とりわけ恋人には決まって「◯◯さん」という。そのままの名を呼ぶことに座りを悪く感じてしまうためだが、彼女に限ってなぜ名を呼ぶことができたのか。ぎこちなさを消すための距離の取り方だったのだろうと思う。

地域の公立小学校では土曜日の放課後、在日コリアン児童を中心に「民族学級」が設けられていた。言葉や歌舞音曲を通じ、コリアンとしての自覚を促そうというもので、彼女はそこでボランティア講師をしていた。

民族的な自覚なぞ、とんと持ち合わせない僕だったが、彼女に誘われて講師をすることになった。といっても、子どもたちの遊び相手をするだけのものだったが。

民族学級には、日本人の児童も参加していた。彼らは普通の学校生活では、あまり勉強ができないという評価をされていたのだが、なぜか韓国語を覚えるのに熱心だったり、農楽の練習にも積極的だった。
何かというとまとわりついてくるのだが、そうして触れ合って遊んでいるうち、ふと「家に帰っても誰もいない」と問わず語りのものいいに出くわし、民族学級という場がいろんな子どもたちの受け皿になっているのだなと思ったものだ。

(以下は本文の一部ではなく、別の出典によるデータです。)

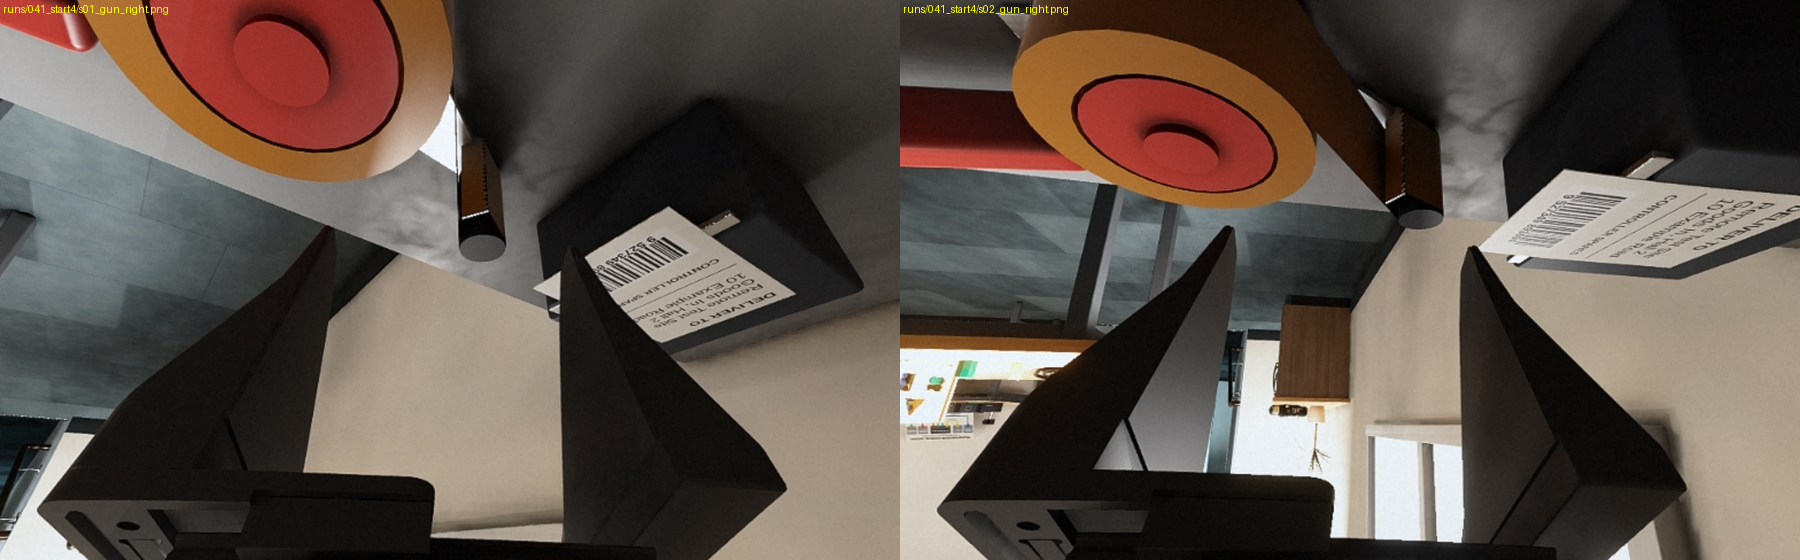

土曜日の放課後、その教室にいるあいだは、普段の学校生活で日本名を名乗っている子も韓国名を名乗ることになっている。そういうきまりがあった。

あるとき、子どもらがふざけあい、「やめろよ、平山」「呉本のほうが悪いんやろ」といった具合に、つい普段の交友関係そのままにしゃべり出した。
ベテランの講師は「情けない」といった面持ちをしつつ叱った。「ここの場と時間はそういうためにあるんではない」と。

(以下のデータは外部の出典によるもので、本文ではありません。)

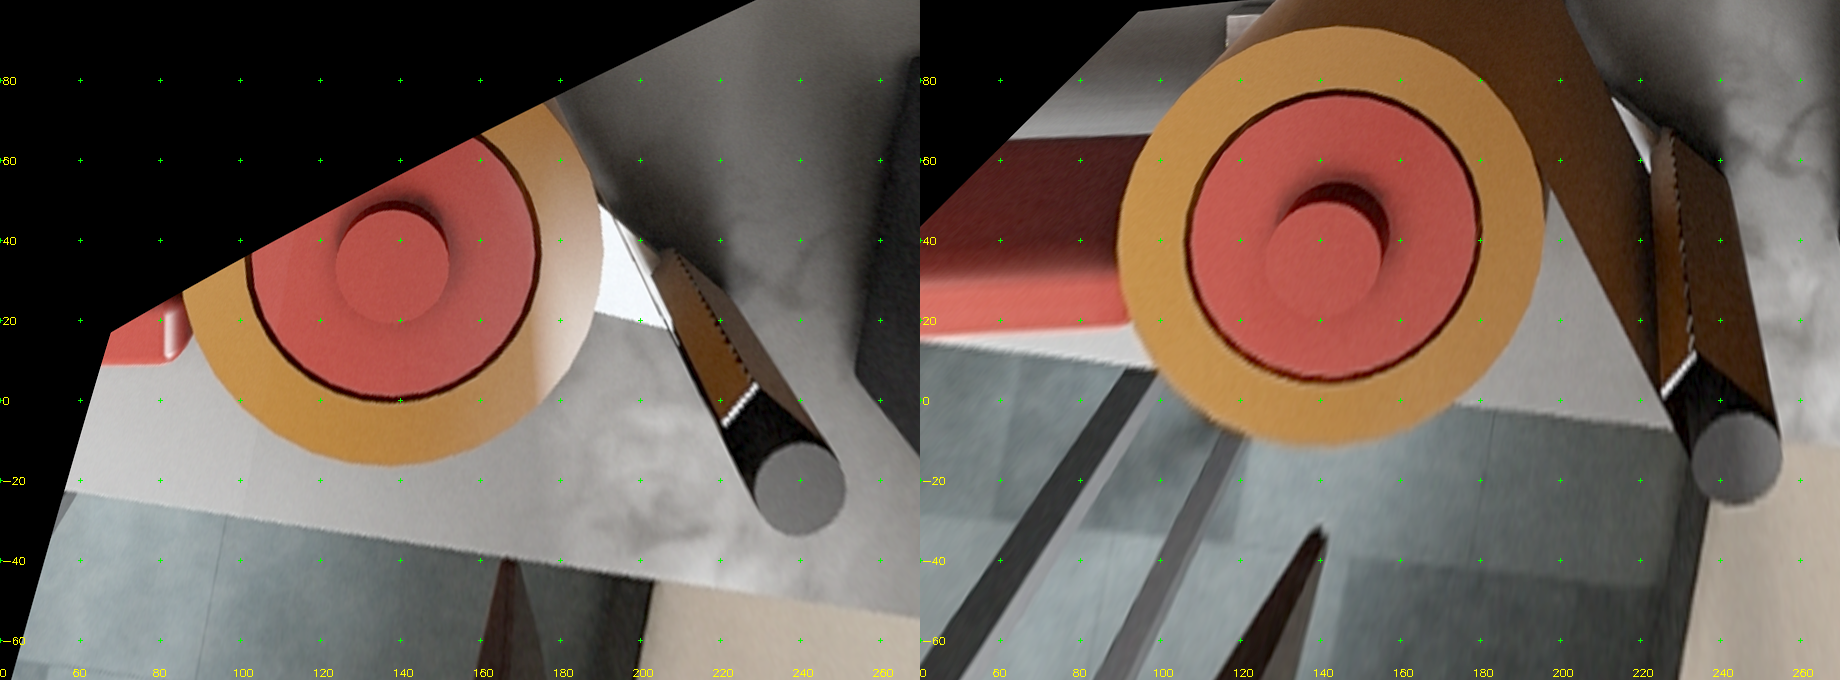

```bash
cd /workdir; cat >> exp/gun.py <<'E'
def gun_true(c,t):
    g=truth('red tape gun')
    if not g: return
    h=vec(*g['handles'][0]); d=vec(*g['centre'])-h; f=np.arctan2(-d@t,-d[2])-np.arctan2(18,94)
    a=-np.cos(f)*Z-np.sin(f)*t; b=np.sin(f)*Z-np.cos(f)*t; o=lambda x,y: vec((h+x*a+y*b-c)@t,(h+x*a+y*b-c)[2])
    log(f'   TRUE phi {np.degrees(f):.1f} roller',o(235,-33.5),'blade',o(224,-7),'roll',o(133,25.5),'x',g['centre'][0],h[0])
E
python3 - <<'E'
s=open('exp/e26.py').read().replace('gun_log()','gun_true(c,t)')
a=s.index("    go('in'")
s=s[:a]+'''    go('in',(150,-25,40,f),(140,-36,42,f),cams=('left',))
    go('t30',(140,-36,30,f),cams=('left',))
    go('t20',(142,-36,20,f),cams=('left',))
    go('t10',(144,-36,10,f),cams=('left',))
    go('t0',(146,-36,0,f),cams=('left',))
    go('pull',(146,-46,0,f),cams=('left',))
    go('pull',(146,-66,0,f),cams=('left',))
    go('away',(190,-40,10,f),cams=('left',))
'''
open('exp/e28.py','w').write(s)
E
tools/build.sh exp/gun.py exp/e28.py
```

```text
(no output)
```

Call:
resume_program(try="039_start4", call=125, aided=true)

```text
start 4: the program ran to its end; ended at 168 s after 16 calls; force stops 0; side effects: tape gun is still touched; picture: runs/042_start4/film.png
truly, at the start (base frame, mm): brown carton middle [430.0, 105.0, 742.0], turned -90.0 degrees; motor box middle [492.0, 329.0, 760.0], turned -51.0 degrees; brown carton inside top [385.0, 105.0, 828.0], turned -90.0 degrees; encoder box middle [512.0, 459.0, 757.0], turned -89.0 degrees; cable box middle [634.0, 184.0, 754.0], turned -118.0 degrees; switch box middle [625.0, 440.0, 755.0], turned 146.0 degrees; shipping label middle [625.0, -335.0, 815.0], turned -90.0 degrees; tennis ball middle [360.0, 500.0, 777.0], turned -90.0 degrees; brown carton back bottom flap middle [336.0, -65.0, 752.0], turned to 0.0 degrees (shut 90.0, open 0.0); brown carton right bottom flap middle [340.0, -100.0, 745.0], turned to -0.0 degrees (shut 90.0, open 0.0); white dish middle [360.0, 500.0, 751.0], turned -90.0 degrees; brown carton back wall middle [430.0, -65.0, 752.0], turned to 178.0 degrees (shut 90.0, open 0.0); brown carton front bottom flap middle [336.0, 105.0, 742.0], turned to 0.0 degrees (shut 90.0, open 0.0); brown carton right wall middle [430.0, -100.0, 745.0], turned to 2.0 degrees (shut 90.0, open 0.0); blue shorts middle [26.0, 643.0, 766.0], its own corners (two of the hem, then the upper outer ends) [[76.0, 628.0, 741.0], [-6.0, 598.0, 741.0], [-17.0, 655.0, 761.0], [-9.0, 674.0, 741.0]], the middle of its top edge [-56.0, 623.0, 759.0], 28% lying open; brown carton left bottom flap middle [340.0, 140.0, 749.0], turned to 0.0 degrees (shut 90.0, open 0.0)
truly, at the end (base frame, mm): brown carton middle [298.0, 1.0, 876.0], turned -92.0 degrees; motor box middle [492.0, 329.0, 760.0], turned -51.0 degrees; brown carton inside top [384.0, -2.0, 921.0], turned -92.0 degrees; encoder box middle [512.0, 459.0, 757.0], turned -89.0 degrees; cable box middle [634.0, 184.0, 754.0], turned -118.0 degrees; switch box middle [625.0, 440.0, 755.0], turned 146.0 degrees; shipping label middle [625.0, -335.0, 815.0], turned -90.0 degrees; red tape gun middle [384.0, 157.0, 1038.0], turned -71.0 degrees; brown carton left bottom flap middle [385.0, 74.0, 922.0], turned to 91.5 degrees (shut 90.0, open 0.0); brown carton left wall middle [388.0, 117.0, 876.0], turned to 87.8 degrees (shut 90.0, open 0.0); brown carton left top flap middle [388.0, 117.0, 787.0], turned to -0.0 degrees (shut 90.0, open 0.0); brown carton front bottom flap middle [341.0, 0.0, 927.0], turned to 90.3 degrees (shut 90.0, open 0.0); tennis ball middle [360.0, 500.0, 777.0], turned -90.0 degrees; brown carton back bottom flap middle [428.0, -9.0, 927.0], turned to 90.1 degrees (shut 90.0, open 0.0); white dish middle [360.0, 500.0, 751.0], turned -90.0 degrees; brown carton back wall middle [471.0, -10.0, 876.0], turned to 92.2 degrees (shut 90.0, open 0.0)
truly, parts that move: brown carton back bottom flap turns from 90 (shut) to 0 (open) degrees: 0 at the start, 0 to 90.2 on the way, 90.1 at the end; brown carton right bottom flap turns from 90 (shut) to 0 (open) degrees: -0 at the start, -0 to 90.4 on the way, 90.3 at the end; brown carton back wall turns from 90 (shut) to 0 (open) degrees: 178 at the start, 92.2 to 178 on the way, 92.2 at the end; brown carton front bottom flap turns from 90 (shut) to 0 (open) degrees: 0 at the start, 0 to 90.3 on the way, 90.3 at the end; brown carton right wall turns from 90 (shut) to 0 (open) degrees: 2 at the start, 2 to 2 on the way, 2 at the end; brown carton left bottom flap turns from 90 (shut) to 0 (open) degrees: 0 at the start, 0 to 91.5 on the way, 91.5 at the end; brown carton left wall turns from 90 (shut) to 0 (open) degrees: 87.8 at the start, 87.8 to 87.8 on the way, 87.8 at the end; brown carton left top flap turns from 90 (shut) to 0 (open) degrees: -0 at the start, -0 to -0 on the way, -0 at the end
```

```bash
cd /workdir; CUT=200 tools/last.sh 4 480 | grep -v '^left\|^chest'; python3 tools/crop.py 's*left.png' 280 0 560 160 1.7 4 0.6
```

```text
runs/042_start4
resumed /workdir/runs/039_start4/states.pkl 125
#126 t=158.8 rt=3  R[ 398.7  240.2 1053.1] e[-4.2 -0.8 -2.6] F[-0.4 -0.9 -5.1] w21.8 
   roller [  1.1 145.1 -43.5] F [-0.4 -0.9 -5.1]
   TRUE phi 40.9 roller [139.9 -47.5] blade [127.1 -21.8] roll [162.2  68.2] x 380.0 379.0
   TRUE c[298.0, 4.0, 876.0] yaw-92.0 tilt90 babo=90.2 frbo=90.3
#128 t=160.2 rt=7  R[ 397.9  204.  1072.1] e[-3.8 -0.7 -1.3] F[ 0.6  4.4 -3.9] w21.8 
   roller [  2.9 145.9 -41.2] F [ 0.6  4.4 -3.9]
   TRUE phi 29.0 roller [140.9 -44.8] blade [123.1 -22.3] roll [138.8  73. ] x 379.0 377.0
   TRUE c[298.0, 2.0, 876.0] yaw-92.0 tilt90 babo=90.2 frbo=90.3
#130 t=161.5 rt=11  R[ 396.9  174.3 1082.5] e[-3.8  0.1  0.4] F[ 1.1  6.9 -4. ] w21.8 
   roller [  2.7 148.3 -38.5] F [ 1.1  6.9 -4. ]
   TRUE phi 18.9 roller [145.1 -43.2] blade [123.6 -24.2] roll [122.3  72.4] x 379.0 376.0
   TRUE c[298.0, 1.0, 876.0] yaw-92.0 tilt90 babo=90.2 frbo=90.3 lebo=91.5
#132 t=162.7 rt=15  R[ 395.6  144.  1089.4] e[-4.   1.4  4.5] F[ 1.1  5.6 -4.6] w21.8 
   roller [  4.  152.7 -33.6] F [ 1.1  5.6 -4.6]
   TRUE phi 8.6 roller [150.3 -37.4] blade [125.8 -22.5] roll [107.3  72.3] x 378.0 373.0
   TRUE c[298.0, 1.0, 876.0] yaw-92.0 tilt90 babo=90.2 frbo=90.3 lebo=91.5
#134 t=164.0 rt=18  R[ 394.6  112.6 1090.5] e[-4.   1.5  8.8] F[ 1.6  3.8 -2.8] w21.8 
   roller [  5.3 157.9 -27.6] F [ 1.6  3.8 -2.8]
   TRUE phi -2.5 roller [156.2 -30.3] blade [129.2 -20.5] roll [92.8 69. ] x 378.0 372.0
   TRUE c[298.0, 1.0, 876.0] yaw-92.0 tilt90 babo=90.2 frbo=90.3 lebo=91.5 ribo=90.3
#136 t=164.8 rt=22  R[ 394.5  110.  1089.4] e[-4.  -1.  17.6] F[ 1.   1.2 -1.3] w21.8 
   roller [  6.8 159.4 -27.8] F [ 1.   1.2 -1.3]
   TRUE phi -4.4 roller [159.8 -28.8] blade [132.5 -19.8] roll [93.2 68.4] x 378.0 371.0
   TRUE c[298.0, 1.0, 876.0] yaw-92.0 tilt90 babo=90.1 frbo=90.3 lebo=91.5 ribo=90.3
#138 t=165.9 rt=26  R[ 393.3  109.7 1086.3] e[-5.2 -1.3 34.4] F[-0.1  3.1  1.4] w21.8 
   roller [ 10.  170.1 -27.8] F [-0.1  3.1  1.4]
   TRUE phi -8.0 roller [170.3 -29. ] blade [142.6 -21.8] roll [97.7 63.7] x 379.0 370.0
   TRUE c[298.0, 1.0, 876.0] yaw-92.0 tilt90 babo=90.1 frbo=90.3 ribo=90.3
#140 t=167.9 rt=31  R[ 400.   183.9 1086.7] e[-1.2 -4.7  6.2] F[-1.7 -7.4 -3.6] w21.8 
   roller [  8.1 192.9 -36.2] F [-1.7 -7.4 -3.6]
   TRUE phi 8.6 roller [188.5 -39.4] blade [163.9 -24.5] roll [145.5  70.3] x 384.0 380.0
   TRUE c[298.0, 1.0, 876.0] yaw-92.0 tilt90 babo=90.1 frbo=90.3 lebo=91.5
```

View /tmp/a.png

その日のミーティングで、僕はベテラン講師にそれについての違和感を伝えた。

子どもたちのリアリティは金でも呉でもなく、平山なり呉本なりに宿っている。なぜそれを頭ごなしに否定するのかと。
そういう否定の仕方が正当ならば、彼らが平山なり呉本として肌や耳や目で感じ、総身で培っている感性は本来のものではなく、是正の対象でしかないのか。

「せめて民族学級の時間は、日本名ではなく、本来の名を名乗らせてあげたい」と、その講師は言った。

詰問するつもりもなかったので、彼の弁を聞いて、僕はそれ以上言わなかったのだが、「名乗らせてあげたい」という思いは、どれほど子どもらの機微、心の襞に寄り添っているのか。

自覚は導かれるものであって強いることはできない。ましてそれに正解があるわけでもない。

子どもたちは年に一度、小学校内で歌や踊りのお披露目をする。
普段の付き合いとは異なる姿を同級生の前であきらかにすることに、彼ら彼女らは高揚とそして、かすかな怖れを抱いているようだった。
その振幅の中で、擦過傷をいたるところで負っていくだろう。

人は痛めつけられ過ぎると、本当にダメになってしまう。仕立てられた自尊心のために取り返しのつかない傷を負うのは愚の骨頂だ。

「膝を屈して生きるくらいなら立って死ね」と酔いに任せて放言した先輩がいた。その人は卒業後、就職活動にあたって日本名で通した。
後年、僕は本当に就職差別というものがあるのかどうか試してみないとわからないと思い、本名でエントリーした。

彼が膝を屈したとは思わない。僕が志操堅固であったわけでもない。

本来の名を名乗らないとは、誇りがないからとは限らない。
引かずとどまらず生きていく上で、仮初の名を掲げることもまた生きる智恵にほかならない。